Strong’s G3306 · Greek
Definition
to stay (in a given place, state, relation or expectancy)
Etymology
a primary verb;
How the KJV renders it
- abide
- continue
- dwell
- endure
- be present
- remain
- stand
- tarry (for)
- X thine own
Every distinct English word the King James Version uses to translate this Greek term. The variety shows what readers in English receive across many different surface words — the same underlying word, scattered across the English Bible under different names.
What the first audience heard
The Greek verb μένω (menō) means “stay,” “remain,” “abide” — to keep on being in a place, to settle and not leave. It’s a quiet, unhurried word. It doesn’t describe doing something; it describes staying somewhere. And it’s the word at the heart of one of the most beloved images Jesus gives his friends on his last night: the vine and the branches, where the whole life of a disciple is gathered into a single instruction — stay. Remain. Abide in me.

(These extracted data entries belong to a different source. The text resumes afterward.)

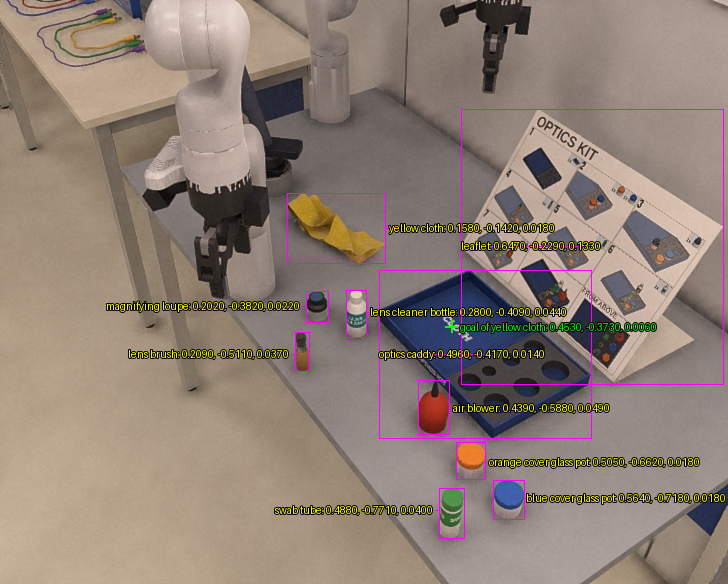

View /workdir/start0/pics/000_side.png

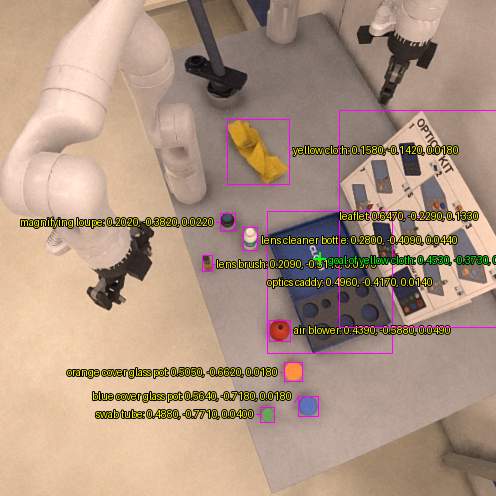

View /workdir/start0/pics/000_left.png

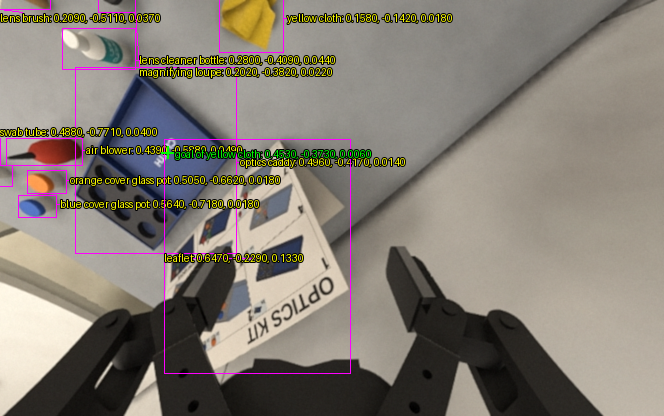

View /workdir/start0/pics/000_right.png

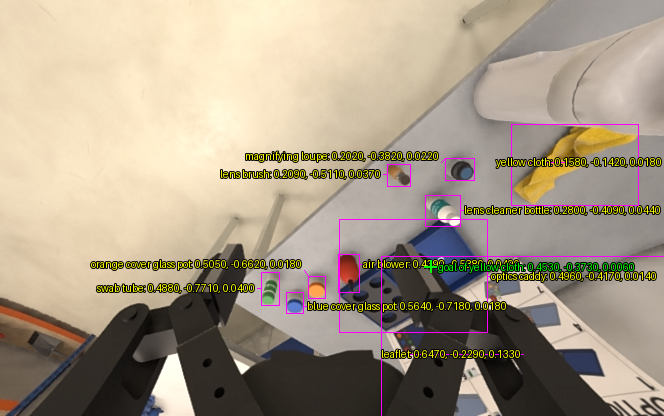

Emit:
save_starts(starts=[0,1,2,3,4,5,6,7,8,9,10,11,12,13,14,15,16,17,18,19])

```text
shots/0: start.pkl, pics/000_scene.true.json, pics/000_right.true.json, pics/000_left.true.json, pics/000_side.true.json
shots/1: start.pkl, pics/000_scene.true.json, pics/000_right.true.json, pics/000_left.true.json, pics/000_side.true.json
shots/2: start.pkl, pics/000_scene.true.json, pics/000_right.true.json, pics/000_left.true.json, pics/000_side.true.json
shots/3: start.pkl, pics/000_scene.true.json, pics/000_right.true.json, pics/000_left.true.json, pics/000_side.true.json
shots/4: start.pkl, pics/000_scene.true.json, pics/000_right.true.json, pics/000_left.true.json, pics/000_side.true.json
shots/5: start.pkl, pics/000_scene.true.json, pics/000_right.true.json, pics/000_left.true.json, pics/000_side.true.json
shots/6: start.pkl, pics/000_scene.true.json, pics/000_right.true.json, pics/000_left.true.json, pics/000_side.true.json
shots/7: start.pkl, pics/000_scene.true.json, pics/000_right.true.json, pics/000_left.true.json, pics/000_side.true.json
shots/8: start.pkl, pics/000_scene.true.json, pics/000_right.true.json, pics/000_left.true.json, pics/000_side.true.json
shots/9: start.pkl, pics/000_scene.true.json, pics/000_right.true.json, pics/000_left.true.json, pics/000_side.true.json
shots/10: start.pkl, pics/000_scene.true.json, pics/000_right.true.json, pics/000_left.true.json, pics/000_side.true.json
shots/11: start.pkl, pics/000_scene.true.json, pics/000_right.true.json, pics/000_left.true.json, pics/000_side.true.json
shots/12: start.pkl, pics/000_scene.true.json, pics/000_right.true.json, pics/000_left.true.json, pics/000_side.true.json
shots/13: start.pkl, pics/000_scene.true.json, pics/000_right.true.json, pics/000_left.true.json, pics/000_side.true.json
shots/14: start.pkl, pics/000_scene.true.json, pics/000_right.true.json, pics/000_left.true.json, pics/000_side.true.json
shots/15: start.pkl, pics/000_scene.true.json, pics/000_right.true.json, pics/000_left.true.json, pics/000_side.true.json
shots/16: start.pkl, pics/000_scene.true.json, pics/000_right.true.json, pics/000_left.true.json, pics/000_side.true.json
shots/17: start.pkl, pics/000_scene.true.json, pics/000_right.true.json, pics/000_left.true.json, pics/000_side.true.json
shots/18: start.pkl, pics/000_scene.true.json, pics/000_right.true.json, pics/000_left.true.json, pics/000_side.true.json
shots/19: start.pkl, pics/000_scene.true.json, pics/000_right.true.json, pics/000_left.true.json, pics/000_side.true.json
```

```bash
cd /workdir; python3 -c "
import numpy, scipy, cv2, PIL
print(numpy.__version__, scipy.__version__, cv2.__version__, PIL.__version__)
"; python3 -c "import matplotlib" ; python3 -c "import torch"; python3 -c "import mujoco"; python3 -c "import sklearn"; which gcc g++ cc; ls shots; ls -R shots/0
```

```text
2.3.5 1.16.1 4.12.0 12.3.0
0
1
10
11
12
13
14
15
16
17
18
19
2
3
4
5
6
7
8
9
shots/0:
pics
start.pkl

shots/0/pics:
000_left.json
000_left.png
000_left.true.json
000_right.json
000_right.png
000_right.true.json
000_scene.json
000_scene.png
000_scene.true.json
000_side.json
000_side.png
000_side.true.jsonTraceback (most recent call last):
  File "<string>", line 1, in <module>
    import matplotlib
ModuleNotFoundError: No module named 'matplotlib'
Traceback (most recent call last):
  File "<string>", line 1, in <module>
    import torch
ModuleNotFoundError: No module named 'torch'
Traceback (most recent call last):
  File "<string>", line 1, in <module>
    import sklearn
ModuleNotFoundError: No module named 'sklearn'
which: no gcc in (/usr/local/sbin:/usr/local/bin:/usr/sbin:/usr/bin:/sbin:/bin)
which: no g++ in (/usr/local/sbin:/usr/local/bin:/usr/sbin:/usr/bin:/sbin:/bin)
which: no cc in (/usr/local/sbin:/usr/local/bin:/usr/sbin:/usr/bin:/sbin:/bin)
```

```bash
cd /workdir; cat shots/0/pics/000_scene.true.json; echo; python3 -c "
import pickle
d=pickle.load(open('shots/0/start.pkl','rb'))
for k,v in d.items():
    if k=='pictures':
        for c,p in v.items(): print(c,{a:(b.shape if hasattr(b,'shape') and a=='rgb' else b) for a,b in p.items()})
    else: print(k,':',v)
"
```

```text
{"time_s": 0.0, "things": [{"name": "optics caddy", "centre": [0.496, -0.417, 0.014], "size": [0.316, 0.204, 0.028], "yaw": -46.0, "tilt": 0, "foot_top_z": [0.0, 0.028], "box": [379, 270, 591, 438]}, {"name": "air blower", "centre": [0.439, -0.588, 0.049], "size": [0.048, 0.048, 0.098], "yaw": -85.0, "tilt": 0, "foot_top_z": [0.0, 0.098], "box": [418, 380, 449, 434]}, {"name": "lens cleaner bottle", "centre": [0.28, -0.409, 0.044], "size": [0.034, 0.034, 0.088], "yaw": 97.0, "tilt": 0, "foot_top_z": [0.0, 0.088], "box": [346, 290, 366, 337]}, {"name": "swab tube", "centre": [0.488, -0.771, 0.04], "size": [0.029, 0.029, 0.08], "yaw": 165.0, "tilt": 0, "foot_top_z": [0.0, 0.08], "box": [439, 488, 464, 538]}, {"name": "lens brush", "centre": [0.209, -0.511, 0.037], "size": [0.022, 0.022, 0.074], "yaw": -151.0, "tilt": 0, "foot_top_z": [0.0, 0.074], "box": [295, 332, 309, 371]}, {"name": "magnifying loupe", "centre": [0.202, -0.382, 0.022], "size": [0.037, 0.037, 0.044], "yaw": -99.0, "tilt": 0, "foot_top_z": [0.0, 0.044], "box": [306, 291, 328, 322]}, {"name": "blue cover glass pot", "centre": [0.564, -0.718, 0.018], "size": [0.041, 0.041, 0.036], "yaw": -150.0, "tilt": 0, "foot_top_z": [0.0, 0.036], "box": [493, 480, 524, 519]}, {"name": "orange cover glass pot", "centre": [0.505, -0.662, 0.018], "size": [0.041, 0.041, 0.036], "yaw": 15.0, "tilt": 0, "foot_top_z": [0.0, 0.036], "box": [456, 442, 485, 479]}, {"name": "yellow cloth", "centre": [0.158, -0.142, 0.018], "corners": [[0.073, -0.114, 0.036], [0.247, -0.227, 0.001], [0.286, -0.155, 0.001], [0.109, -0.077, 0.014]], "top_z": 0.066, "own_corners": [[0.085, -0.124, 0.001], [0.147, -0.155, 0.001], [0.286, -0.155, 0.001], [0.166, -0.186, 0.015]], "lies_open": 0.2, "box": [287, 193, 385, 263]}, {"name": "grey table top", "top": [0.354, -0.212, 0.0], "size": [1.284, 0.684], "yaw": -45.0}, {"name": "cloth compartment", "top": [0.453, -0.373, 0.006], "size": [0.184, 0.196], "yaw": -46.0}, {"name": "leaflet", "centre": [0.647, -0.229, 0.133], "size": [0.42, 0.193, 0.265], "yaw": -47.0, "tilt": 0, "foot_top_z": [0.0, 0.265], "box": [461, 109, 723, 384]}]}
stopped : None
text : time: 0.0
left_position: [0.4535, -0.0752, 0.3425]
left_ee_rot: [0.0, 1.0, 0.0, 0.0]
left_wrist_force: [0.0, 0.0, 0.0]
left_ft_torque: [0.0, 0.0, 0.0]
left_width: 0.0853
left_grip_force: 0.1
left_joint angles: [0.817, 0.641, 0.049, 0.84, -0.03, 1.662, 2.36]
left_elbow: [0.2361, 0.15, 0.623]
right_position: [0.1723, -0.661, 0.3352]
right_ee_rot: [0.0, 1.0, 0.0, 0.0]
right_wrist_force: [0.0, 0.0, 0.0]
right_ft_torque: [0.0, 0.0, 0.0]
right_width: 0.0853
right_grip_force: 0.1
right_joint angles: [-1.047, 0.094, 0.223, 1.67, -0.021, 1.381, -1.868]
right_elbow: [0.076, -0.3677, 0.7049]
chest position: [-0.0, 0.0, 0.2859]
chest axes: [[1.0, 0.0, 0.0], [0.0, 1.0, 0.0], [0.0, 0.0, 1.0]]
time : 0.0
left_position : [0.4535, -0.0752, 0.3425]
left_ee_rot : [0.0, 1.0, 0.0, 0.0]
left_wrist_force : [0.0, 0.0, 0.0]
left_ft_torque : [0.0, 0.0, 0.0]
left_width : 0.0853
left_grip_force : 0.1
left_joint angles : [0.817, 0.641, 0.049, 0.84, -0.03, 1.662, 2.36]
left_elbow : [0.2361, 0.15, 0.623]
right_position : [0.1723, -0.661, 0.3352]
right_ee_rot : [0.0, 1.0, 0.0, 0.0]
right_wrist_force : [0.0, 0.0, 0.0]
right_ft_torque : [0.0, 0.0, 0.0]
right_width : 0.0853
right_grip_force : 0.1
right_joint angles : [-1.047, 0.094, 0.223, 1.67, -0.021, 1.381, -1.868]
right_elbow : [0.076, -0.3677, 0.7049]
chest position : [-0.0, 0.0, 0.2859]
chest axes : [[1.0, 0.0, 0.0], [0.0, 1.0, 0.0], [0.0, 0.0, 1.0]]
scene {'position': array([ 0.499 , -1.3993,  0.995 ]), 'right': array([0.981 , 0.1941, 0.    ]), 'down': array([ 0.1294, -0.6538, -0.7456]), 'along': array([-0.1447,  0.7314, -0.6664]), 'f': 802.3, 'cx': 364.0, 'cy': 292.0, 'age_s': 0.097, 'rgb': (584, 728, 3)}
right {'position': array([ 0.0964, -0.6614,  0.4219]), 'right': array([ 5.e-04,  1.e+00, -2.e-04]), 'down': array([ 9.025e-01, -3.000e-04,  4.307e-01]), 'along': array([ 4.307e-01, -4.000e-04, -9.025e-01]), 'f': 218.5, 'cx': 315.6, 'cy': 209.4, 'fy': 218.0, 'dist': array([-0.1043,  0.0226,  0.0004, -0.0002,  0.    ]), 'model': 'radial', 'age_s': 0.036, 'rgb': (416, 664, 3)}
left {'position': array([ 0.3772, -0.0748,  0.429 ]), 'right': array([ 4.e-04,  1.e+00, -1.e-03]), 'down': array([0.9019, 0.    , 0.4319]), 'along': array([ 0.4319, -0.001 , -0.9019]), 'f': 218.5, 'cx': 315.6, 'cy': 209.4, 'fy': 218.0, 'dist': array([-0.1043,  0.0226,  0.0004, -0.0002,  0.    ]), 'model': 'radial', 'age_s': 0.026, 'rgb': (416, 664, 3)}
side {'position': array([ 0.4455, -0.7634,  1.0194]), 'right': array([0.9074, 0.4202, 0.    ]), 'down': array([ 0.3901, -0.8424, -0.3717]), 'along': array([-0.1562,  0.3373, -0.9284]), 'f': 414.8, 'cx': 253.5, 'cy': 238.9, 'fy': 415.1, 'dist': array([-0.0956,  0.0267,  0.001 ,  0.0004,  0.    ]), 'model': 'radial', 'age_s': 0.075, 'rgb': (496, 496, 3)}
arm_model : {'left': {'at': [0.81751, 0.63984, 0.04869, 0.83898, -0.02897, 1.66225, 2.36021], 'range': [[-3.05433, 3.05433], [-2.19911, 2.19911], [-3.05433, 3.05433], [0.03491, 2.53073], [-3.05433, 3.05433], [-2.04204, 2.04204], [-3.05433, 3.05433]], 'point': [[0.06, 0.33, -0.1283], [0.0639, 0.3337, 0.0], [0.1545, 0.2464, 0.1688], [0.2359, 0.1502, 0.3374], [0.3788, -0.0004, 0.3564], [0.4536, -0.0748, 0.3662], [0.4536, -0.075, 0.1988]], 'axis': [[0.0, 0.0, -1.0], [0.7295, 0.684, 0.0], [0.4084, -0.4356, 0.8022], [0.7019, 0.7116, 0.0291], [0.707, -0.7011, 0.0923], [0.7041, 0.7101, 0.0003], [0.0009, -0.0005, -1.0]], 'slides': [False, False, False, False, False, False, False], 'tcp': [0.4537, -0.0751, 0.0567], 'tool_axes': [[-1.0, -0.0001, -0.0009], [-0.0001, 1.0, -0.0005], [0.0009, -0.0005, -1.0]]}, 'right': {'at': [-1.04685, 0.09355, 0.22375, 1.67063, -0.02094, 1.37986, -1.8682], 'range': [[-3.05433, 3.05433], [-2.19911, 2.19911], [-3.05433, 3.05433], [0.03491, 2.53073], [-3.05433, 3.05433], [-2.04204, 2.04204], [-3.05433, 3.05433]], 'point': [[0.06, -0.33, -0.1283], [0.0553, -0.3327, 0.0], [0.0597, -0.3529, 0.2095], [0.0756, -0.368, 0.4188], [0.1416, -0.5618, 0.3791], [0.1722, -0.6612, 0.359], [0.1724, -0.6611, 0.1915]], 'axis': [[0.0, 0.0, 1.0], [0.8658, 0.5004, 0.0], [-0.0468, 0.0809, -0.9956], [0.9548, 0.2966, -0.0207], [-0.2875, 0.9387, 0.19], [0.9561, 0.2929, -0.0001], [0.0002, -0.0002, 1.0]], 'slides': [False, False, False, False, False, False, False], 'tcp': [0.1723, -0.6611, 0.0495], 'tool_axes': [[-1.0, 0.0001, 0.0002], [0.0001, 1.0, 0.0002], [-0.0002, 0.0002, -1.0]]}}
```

The picture is worth feeling slowly, because menō runs against the grain of how we usually hear religious instruction. A branch doesn’t strain to produce fruit. A branch doesn’t manufacture grapes by effort or willpower or technique. A branch bears fruit by one thing only: staying connected to the vine. The sap does the work; the branch’s whole job is not to detach. And that’s exactly the weight menō carries. It isn’t a verb of striving. It’s a verb of remaining. The fruit is the natural overflow of a connection kept, not a goal achieved by trying harder.
That distinction lands like relief once you let it. Hear “bear fruit” as a command to perform, and the Christian life becomes a treadmill — produce, produce, prove yourself. But menō reframes the whole thing. The instruction isn’t work harder; it’s stay connected. The branch that abides bears fruit the way a connected branch simply does — almost without noticing, because the life flowing through it isn’t its own. Cut the branch off and all its effort comes to nothing; leave it joined and the fruit takes care of itself. The verb puts the emphasis precisely where striving never reaches: on the connection, not the output.
And menō carries a tenderness, too. To abide is to stay in someone’s company, to make your home there, to keep being where you are loved. It’s the word for settling in, not passing through. So when Jesus tells his friends to abide in him, he isn’t issuing a demand so much as offering a place — stay here, with me, where the life is. The branch isn’t being driven to produce. It’s being invited to remain.
For the first audience, working people who knew vines and branches in the soil, the image would have needed no explanation. They had watched it happen: the branch joined to the stock, green and heavy with fruit; the branch broken off, dry within days. The lesson was in front of them every harvest. Fruit is not the product of a branch’s anxious effort. It is the sign of a branch that stayed.
That’s the whole counsel folded into one small verb. Not achieve. Not strive. Menō — stay. Remain joined to the life that isn’t your own, and let it do, through you, what no amount of trying could ever force.